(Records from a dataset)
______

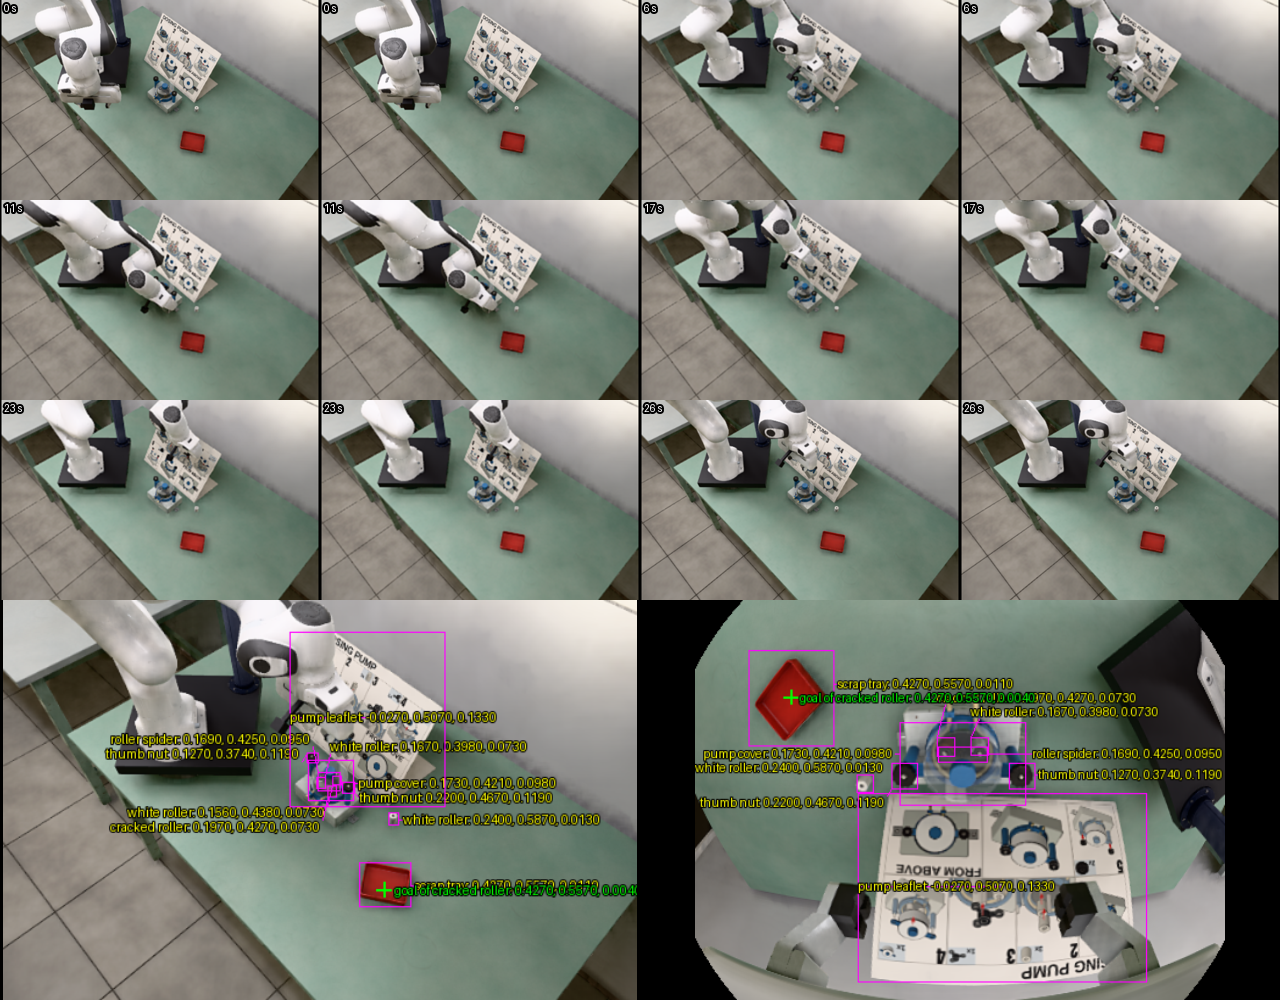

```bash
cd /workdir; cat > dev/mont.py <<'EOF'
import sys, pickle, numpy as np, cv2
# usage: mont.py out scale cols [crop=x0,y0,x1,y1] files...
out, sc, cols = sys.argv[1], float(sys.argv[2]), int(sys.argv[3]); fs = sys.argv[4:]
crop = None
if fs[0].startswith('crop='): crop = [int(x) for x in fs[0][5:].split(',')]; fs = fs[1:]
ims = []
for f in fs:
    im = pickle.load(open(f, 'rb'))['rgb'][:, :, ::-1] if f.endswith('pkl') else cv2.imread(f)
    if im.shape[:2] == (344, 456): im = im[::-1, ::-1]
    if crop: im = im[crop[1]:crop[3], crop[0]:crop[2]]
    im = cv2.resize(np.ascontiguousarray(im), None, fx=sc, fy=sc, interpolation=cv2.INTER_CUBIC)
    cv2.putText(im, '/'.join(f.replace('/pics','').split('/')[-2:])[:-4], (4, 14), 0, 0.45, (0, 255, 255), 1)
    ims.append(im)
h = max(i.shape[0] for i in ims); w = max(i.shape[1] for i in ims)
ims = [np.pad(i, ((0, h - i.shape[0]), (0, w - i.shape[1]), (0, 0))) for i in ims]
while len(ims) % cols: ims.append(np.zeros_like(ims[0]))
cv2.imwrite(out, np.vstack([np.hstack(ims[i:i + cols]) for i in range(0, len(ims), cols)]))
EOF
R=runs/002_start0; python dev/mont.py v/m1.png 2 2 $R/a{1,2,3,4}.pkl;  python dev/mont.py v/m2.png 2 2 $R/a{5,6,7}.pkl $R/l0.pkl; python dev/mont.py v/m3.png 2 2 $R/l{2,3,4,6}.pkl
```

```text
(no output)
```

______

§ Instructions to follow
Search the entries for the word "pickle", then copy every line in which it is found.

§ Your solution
import sys, pickle, numpy as np, cv2
    im = pickle.load(open(f, 'rb'))['rgb'][:, :, ::-1] if f.endswith('pkl') else cv2.imread(f)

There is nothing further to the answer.